Godsigns readers know I like to mix it up. My last column on Patty Runquist and Stevie Schaefer was my first mother/son subject. This week’s ode to the pomegranate marks my first culinary column. Hope you eat it up. (Couldn’t resist.)
Last winter the WSJ ran a profile on Diane von Furstenberg. As a correspondent for Women’s Wear Daily and a fashion editor early in my career, I’ve followed Diane for decades. I’ve worn her wrap dresses and been a fan through her marriage and divorce from Prince Egon von Furstenberg. (His father, a German prince, and mother, a member of Italian nobility and an heir to the Fiat Automotive fortune, were less than thrilled with Diane’s Jewish heritage.)
Diane later married American media mogul Barry Diller. They’ been very philanthropic, including pledging $20 million to the New York High Line. This elevated park and path installed on a discontinued railroad spur is one of my sister’s and my favorite walks on our sisters’ trips to New York City. But that’s just one reason for my DVF appreciation.

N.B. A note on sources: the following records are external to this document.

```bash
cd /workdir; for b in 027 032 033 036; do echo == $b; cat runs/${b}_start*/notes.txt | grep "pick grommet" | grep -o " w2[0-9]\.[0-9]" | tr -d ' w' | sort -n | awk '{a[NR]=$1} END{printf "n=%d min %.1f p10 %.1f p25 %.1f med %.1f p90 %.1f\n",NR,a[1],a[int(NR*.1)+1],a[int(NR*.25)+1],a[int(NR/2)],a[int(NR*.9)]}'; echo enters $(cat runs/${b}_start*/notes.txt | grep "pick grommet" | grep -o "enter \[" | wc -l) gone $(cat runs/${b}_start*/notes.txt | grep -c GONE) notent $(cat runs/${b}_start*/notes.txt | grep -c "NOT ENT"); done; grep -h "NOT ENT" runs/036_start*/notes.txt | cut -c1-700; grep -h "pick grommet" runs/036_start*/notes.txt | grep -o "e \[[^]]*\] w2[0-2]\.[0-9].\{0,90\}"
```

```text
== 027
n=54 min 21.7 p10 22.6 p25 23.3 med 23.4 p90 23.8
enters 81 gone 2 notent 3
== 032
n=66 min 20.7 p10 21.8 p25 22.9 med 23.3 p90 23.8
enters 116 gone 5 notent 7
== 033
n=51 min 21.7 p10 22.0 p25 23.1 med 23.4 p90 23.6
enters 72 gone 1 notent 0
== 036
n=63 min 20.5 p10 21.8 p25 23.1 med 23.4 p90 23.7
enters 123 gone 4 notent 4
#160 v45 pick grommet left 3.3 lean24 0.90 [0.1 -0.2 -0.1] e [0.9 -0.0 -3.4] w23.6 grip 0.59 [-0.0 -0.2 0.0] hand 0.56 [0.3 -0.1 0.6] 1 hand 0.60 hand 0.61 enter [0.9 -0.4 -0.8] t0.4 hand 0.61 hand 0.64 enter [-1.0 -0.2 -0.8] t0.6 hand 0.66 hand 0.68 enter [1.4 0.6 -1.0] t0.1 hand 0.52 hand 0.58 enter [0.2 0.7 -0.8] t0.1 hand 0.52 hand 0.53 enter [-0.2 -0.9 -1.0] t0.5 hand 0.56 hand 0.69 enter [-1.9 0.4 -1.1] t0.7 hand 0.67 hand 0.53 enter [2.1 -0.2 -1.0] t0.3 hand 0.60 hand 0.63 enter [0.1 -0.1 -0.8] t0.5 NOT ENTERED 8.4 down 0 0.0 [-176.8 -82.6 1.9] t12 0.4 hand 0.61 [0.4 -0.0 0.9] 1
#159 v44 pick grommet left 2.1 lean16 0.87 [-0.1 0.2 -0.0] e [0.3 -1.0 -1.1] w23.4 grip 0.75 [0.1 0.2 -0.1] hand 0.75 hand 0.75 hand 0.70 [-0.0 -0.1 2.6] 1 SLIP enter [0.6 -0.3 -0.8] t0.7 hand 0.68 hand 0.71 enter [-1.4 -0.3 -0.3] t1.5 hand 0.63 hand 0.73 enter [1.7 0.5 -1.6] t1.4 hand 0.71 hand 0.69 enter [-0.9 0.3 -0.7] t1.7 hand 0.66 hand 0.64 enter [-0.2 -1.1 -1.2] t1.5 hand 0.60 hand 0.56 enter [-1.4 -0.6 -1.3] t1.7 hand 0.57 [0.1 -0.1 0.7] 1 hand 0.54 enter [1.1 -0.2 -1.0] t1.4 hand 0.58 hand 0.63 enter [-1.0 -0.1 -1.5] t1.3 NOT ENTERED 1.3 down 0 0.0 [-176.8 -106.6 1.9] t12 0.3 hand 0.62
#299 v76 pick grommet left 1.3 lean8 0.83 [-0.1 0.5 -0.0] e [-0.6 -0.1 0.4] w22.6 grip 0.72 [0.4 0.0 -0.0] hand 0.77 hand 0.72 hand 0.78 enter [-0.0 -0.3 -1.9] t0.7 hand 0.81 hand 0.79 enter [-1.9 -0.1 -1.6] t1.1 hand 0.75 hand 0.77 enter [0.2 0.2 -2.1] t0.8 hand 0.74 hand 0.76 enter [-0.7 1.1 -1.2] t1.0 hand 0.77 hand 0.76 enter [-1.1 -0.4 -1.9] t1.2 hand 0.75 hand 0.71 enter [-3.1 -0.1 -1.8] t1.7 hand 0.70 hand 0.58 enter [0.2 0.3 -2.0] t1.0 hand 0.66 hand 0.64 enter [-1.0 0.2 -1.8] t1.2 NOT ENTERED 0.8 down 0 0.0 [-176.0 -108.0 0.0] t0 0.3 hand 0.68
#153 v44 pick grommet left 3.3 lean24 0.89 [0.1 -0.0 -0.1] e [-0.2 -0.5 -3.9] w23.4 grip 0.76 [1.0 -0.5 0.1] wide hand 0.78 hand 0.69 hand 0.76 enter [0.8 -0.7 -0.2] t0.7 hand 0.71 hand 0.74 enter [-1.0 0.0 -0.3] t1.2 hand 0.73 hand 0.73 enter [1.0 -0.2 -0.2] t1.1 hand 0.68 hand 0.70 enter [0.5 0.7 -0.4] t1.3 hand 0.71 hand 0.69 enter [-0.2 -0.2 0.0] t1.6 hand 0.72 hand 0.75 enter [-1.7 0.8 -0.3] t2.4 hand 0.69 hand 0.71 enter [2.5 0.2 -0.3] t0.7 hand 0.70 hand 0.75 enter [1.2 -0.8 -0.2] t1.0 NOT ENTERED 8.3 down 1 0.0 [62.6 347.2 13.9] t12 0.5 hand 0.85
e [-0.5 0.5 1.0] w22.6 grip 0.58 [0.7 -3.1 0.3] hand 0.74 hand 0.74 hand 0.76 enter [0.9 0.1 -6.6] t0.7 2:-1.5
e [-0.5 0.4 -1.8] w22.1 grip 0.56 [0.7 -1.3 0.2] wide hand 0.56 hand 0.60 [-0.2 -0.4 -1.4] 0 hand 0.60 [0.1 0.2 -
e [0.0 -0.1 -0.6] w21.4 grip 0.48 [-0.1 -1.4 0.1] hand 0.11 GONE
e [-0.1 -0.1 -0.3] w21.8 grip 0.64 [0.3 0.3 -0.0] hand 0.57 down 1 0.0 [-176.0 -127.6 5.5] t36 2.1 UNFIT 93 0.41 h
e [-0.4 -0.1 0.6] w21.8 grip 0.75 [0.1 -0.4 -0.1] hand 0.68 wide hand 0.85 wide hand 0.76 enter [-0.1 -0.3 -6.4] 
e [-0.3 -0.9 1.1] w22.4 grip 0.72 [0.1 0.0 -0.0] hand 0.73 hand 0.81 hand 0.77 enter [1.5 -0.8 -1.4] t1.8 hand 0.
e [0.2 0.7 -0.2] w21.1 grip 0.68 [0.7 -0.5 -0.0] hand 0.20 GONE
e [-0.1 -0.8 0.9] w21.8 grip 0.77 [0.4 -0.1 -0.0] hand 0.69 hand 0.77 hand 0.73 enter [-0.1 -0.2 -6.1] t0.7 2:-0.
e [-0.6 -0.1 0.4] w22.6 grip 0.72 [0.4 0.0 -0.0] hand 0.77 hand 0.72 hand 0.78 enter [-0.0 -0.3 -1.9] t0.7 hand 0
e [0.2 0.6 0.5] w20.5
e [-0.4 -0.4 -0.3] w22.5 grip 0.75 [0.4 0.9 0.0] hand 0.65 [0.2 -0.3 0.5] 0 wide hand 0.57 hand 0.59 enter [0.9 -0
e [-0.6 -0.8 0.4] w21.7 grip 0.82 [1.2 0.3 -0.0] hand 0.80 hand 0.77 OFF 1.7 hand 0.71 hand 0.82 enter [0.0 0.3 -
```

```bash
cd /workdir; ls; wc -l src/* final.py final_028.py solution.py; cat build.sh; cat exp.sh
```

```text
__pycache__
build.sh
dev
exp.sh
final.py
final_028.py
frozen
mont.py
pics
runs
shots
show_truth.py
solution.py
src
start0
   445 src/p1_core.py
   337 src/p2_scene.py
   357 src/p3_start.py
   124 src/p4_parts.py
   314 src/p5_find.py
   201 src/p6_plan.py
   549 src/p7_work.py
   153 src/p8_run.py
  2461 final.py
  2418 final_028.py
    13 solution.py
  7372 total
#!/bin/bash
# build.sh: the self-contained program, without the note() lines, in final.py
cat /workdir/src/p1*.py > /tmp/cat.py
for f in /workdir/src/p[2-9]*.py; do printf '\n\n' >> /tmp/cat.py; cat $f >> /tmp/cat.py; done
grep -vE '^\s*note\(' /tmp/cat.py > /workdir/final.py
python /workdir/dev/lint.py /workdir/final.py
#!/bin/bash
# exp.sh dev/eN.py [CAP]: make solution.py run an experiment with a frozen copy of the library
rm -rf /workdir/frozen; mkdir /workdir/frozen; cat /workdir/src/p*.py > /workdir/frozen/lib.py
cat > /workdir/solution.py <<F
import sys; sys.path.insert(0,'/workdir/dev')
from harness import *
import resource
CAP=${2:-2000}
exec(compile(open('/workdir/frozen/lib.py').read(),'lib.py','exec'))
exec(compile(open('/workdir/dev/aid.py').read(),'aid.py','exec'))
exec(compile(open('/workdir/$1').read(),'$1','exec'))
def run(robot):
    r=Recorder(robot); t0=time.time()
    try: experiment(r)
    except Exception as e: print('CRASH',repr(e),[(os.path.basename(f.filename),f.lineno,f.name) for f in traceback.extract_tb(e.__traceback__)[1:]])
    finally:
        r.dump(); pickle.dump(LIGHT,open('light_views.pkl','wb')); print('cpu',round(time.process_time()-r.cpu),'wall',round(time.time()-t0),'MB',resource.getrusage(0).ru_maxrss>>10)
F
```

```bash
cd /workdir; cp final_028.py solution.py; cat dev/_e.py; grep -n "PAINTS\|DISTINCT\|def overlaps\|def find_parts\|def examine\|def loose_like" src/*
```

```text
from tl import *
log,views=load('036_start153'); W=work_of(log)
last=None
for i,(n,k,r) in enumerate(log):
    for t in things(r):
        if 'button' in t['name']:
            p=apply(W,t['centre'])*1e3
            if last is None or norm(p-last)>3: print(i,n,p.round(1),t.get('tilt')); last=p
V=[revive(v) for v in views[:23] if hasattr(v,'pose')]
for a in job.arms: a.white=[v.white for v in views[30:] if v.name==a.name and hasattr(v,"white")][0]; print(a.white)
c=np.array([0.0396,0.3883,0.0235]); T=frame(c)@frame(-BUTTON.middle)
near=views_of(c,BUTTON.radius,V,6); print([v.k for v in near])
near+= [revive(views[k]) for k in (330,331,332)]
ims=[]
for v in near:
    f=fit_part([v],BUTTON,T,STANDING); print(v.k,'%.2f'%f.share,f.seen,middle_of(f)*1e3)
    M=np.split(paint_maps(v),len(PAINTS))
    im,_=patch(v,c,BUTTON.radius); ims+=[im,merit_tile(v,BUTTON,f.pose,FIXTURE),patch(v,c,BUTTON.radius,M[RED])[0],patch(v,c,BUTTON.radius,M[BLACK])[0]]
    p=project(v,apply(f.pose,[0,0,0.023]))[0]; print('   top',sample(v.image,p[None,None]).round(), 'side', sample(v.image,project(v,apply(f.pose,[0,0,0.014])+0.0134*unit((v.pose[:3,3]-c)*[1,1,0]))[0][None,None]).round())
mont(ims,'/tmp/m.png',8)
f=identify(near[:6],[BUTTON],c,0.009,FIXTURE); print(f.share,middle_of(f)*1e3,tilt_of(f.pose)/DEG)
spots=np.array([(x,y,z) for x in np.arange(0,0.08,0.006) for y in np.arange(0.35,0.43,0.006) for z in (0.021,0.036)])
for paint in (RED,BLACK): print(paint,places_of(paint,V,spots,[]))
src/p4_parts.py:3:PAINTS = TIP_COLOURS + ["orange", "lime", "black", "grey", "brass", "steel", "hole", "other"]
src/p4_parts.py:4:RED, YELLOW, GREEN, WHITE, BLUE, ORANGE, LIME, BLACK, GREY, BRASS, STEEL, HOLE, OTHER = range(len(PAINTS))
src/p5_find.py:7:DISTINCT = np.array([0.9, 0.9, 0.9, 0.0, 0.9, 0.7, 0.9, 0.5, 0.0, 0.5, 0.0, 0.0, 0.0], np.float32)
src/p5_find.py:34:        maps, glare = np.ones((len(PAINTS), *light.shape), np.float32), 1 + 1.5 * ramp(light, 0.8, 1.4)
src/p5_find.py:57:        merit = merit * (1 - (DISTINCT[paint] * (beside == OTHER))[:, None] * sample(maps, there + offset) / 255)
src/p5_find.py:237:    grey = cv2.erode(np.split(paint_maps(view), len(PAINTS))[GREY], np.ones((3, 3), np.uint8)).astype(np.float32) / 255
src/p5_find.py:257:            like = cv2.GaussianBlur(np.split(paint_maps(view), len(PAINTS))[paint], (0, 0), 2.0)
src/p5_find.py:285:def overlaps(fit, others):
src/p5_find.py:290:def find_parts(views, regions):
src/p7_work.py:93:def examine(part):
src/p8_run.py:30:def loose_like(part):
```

My stomach appreciates her, too.
Several months ago, I read a feature on DVF in the WSJ magazine. ICYMI (I love acronyms, as if you hadn’t guessed), Diane mentioned that for breakfast she eats yogurt and pomegranate seeds.
Sounds interesting, I thought. I was already eating yogurt and berries for breakfast.
I hustled over to Publix and bought some pomegranate seeds. They were sweet/sour and crunchy and—like Mikey– I liked them. I continued to buy them—out of the shell or in. You Tube showed me how to extricate the seeds.
I have IBS. (Yay! I snuck in another acronym!) Irritable Bowel Syndrome is what docs call stomach distress when they can’t figure out what else to call it. I’ve had IBS for years—maybe a result of chemo 17 years back. Who knows?
After three or four months, it occurred to me that my IBS had significantly lessened. Only one thing in my diet had changed: pomegranate seeds.
Hmm. I Googled pomegranate seeds. The first benefit claimed: improved digestion. Whoa! Exactly what I’d stumbled across.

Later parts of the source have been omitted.